Glyceric acid is mainly obtained by oxidation by concentrated nitric acid.
The mesoxalic acid is obtained mainly by oxidation by bismuth nitrate.
Glycerol aldehyde and dihydroxyacetone are obtained upon oxidation by bromine water, sodium hypobromite or Fenton’s reagent (FeSO4 + H2O2).
Formaldehyde and formic acid are obtained by oxidation by par iodic acid(HIO4).
Oxalic acid water and CO2 are formed upon oxidation by KMnO4. The mixture of glycerol and KMnO4 is explosive. This mixture is used to make time bum.
The major use of glycerol is in making nitroglycerine. Nitroglycerine is used to make explosive called dynamite and propellant called cordite.
Glycerol is useful in keeping the raid ink, shoe polished, and typing machine moist.
Glycerol is used in cosmetics and transparent soap making.
Used as a lubricant in watches.
Many important organic compounds such as formic acid and allyl alcohol are used to make.
It is used to make acid resistant cement.
It is used as glycerophosphate in protein tonic.
It is used as a preservative to keep food and fruits safe.
It is used in making ointments that cause inflammation etc.

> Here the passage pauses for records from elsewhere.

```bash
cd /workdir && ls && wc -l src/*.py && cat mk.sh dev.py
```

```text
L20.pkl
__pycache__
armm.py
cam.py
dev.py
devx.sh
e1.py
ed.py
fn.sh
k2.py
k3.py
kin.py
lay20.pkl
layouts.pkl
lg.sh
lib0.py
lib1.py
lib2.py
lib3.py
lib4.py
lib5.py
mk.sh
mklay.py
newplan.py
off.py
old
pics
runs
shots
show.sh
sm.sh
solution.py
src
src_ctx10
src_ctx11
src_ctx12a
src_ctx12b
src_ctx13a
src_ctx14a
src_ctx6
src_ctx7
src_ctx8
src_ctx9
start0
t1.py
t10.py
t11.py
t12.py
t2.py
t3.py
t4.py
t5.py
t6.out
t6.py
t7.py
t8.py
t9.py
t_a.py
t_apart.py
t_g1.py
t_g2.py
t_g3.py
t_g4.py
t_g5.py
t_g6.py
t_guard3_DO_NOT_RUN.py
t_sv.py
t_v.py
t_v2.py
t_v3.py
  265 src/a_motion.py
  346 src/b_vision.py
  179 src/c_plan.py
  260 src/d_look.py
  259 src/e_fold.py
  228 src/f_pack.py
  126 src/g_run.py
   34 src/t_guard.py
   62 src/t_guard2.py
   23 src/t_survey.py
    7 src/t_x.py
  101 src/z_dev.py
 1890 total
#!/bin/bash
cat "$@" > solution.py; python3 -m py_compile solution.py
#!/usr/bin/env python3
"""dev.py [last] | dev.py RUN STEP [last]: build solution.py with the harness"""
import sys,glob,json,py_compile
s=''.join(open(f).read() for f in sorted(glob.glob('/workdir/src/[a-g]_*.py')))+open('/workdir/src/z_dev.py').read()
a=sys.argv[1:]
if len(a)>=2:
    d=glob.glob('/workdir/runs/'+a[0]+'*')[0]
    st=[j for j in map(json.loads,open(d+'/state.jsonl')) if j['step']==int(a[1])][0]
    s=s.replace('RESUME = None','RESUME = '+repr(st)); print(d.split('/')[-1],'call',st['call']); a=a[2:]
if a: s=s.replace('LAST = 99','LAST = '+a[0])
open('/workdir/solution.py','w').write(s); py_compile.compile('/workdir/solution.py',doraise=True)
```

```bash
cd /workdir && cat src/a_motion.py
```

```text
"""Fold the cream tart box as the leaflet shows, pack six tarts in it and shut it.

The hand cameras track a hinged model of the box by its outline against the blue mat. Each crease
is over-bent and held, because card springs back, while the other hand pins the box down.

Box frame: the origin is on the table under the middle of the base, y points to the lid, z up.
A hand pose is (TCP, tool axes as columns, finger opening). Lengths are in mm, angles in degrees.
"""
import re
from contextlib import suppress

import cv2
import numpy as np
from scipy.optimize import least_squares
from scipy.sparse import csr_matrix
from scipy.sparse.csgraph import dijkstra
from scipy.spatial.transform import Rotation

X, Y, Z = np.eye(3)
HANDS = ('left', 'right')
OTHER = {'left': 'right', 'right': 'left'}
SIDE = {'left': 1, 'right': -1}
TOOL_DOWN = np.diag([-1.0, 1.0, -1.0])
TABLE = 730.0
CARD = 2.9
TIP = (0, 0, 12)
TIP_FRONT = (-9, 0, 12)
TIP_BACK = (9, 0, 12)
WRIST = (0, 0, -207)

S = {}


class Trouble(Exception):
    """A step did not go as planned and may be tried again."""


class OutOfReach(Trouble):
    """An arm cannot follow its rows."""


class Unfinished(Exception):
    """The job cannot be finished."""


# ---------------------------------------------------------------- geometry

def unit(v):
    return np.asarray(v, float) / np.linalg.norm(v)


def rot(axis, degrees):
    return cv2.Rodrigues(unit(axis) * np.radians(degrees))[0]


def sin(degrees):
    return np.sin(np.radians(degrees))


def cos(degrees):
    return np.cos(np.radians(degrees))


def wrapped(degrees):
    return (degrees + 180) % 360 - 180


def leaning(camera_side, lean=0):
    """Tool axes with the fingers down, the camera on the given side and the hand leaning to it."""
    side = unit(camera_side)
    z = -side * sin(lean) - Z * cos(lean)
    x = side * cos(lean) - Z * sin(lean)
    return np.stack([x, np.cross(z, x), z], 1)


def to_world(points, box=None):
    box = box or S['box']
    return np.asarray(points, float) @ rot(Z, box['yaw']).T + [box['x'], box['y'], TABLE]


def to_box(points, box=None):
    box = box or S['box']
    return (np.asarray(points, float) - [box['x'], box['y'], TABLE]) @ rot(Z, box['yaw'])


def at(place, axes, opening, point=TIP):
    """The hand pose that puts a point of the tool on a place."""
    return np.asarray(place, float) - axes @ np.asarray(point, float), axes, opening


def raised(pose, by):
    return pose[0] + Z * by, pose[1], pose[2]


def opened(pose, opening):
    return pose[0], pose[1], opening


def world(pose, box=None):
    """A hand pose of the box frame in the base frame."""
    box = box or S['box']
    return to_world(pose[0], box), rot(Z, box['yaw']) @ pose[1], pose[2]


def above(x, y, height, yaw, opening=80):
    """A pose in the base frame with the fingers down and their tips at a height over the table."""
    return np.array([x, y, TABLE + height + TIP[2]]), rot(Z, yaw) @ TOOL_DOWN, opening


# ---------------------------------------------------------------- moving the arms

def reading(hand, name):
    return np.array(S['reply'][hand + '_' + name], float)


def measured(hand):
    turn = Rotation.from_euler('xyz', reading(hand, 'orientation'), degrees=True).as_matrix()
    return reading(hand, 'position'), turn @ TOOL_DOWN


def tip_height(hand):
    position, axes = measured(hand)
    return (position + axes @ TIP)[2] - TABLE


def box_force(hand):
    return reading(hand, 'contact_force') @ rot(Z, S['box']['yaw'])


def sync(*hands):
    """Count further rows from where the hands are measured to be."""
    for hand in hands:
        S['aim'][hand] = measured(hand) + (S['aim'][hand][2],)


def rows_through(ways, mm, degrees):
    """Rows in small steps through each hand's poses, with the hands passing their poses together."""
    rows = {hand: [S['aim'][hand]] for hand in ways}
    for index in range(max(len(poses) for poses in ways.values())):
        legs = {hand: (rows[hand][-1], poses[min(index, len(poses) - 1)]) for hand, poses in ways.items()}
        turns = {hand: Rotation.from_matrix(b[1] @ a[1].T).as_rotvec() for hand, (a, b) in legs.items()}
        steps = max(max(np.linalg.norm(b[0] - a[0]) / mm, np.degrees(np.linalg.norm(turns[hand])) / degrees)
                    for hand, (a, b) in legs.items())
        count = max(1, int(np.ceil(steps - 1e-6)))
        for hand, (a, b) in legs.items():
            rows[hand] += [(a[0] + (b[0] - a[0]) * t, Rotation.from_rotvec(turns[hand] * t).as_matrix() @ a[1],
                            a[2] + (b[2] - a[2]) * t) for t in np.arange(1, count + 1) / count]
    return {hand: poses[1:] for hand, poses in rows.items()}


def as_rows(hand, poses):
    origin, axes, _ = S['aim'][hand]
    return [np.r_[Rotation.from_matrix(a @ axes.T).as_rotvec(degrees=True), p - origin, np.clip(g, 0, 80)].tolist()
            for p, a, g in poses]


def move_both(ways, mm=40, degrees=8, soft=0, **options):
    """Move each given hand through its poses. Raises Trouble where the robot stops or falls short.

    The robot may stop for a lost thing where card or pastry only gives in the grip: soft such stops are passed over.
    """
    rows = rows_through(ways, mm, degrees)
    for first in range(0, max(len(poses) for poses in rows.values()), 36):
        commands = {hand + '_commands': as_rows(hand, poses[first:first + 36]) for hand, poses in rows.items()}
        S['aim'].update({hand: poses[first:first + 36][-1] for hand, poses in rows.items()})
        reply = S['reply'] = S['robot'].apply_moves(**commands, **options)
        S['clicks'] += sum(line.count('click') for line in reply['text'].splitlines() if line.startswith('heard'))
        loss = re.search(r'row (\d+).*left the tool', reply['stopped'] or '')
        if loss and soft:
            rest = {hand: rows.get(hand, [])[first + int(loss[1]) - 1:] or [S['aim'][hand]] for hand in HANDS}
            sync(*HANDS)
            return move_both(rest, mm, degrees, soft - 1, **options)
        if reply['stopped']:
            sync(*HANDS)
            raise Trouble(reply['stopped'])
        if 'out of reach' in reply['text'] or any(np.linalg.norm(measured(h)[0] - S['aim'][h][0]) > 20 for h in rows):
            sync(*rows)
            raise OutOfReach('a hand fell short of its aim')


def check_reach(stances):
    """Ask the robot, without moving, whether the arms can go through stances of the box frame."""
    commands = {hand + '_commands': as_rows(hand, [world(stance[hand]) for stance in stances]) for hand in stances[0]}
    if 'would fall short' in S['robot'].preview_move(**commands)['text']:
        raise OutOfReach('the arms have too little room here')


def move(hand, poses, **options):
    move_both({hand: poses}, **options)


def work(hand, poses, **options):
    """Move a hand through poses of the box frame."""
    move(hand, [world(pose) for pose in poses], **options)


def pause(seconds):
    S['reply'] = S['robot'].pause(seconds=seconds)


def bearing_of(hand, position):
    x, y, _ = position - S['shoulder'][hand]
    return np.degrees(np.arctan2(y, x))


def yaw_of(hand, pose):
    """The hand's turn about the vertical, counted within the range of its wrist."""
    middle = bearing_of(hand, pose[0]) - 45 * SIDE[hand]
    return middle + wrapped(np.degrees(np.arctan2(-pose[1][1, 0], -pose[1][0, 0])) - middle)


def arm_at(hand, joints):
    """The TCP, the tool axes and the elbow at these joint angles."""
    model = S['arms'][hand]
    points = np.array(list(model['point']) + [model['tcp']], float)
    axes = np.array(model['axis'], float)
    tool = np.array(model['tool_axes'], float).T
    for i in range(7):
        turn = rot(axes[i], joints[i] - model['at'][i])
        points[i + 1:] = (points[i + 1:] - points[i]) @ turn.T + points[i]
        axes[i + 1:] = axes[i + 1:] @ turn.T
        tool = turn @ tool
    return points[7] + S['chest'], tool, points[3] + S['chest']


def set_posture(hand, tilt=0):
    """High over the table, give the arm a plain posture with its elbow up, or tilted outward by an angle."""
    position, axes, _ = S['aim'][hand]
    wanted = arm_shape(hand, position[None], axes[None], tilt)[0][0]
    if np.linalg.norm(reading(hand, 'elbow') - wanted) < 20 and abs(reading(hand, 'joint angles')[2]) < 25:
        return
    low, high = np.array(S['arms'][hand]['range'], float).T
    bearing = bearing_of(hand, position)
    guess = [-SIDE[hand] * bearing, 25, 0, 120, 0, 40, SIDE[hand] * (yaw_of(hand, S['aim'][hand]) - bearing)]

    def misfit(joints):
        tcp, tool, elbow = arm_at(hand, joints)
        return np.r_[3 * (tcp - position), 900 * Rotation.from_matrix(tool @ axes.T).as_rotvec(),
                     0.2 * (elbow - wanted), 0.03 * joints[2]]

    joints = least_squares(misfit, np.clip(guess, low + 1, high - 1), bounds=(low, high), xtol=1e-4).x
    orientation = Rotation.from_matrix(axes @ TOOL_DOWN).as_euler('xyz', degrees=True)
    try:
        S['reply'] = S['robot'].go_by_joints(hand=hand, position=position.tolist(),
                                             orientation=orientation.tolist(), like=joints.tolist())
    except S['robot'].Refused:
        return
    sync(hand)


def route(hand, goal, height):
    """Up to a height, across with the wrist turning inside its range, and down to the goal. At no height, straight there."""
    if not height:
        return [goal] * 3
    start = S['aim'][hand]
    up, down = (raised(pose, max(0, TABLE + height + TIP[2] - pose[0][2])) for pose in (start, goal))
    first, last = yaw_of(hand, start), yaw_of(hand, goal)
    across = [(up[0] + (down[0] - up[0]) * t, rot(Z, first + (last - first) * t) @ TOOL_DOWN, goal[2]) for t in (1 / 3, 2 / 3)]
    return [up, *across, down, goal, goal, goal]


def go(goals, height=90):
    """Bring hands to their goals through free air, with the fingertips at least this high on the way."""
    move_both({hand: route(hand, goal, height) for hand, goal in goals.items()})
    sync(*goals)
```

On heating glycerol with potassium hydrogen sulfate, a deodorant, acrolein is formed which reduces the Fehling solution and ammonium silver nitrate solution.
Dunsten’s test: Pink colour is obtained by adding phenolphthalein drops in 1% solution of Icing. On adding glycerol to this solution, the pink color flies away. The pink color reappears on heating the solution and disappears again on cooling.
These reagents are not degraded by heating glycerol with Fehling solution or ammonium silver nitrate solutions.